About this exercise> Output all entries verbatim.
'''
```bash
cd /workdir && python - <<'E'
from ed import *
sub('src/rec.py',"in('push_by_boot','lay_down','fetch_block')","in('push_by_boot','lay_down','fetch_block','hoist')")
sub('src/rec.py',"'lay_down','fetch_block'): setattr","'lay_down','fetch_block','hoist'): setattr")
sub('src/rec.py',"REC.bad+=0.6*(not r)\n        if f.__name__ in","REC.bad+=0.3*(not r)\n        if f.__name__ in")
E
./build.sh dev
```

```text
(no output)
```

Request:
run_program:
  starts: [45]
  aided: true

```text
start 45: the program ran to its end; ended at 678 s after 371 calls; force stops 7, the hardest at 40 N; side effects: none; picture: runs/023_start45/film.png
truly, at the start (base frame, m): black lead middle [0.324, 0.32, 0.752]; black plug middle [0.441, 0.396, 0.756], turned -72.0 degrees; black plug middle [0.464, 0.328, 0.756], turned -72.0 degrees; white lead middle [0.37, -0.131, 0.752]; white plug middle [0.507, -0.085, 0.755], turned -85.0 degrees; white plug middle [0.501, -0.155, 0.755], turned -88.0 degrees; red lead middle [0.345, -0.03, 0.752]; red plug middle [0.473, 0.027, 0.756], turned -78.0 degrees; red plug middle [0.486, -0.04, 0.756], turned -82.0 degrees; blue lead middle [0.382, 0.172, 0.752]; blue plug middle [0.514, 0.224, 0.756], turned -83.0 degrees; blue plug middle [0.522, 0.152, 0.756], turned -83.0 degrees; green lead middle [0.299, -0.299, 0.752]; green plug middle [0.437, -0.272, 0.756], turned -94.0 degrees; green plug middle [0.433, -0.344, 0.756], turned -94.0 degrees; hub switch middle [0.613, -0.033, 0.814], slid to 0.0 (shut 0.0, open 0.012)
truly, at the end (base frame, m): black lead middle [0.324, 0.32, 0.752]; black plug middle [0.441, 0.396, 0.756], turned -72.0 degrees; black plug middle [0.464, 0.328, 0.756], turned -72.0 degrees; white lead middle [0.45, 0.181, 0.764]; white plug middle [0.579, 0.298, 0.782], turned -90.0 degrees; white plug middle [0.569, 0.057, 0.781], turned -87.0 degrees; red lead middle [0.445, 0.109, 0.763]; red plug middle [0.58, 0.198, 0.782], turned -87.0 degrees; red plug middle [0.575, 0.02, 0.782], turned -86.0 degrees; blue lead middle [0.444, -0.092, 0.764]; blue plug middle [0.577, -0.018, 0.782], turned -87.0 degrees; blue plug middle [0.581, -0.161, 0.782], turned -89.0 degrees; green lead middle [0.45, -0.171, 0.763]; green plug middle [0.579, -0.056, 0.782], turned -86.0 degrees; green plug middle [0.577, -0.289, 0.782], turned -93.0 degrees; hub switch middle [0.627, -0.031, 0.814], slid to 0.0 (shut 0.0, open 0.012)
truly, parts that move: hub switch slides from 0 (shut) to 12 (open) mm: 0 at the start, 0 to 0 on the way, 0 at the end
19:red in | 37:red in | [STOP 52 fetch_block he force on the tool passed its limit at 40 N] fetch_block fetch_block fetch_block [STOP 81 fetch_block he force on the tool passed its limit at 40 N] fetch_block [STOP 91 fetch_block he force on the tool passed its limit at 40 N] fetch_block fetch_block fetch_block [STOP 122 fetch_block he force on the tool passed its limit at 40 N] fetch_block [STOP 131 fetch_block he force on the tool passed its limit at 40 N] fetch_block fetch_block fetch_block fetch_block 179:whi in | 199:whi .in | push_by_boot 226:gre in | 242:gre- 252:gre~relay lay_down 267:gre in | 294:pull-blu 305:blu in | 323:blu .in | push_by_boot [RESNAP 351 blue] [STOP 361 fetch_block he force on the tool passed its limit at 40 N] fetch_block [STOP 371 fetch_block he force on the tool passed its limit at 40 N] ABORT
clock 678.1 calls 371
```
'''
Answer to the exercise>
```bash
cd /workdir && python - <<'E'
from ed import *
sub('src/rec.py',"in('push_by_boot','lay_down','fetch_block')","in('push_by_boot','lay_down','fetch_block','hoist')")
sub('src/rec.py',"'lay_down','fetch_block'): setattr","'lay_down','fetch_block','hoist'): setattr")
sub('src/rec.py',"REC.bad+=0.6*(not r)\n        if f.__name__ in","REC.bad+=0.3*(not r)\n        if f.__name__ in")
E
./build.sh dev
```

```text
(no output)
```

Request:
run_program:
  starts: [45]
  aided: true

```text
start 45: the program ran to its end; ended at 678 s after 371 calls; force stops 7, the hardest at 40 N; side effects: none; picture: runs/023_start45/film.png
truly, at the start (base frame, m): black lead middle [0.324, 0.32, 0.752]; black plug middle [0.441, 0.396, 0.756], turned -72.0 degrees; black plug middle [0.464, 0.328, 0.756], turned -72.0 degrees; white lead middle [0.37, -0.131, 0.752]; white plug middle [0.507, -0.085, 0.755], turned -85.0 degrees; white plug middle [0.501, -0.155, 0.755], turned -88.0 degrees; red lead middle [0.345, -0.03, 0.752]; red plug middle [0.473, 0.027, 0.756], turned -78.0 degrees; red plug middle [0.486, -0.04, 0.756], turned -82.0 degrees; blue lead middle [0.382, 0.172, 0.752]; blue plug middle [0.514, 0.224, 0.756], turned -83.0 degrees; blue plug middle [0.522, 0.152, 0.756], turned -83.0 degrees; green lead middle [0.299, -0.299, 0.752]; green plug middle [0.437, -0.272, 0.756], turned -94.0 degrees; green plug middle [0.433, -0.344, 0.756], turned -94.0 degrees; hub switch middle [0.613, -0.033, 0.814], slid to 0.0 (shut 0.0, open 0.012)
truly, at the end (base frame, m): black lead middle [0.324, 0.32, 0.752]; black plug middle [0.441, 0.396, 0.756], turned -72.0 degrees; black plug middle [0.464, 0.328, 0.756], turned -72.0 degrees; white lead middle [0.45, 0.181, 0.764]; white plug middle [0.579, 0.298, 0.782], turned -90.0 degrees; white plug middle [0.569, 0.057, 0.781], turned -87.0 degrees; red lead middle [0.445, 0.109, 0.763]; red plug middle [0.58, 0.198, 0.782], turned -87.0 degrees; red plug middle [0.575, 0.02, 0.782], turned -86.0 degrees; blue lead middle [0.444, -0.092, 0.764]; blue plug middle [0.577, -0.018, 0.782], turned -87.0 degrees; blue plug middle [0.581, -0.161, 0.782], turned -89.0 degrees; green lead middle [0.45, -0.171, 0.763]; green plug middle [0.579, -0.056, 0.782], turned -86.0 degrees; green plug middle [0.577, -0.289, 0.782], turned -93.0 degrees; hub switch middle [0.627, -0.031, 0.814], slid to 0.0 (shut 0.0, open 0.012)
truly, parts that move: hub switch slides from 0 (shut) to 12 (open) mm: 0 at the start, 0 to 0 on the way, 0 at the end
19:red in | 37:red in | [STOP 52 fetch_block he force on the tool passed its limit at 40 N] fetch_block fetch_block fetch_block [STOP 81 fetch_block he force on the tool passed its limit at 40 N] fetch_block [STOP 91 fetch_block he force on the tool passed its limit at 40 N] fetch_block fetch_block fetch_block [STOP 122 fetch_block he force on the tool passed its limit at 40 N] fetch_block [STOP 131 fetch_block he force on the tool passed its limit at 40 N] fetch_block fetch_block fetch_block fetch_block 179:whi in | 199:whi .in | push_by_boot 226:gre in | 242:gre- 252:gre~relay lay_down 267:gre in | 294:pull-blu 305:blu in | 323:blu .in | push_by_boot [RESNAP 351 blue] [STOP 361 fetch_block he force on the tool passed its limit at 40 N] fetch_block [STOP 371 fetch_block he force on the tool passed its limit at 40 N] ABORT
clock 678.1 calls 371
```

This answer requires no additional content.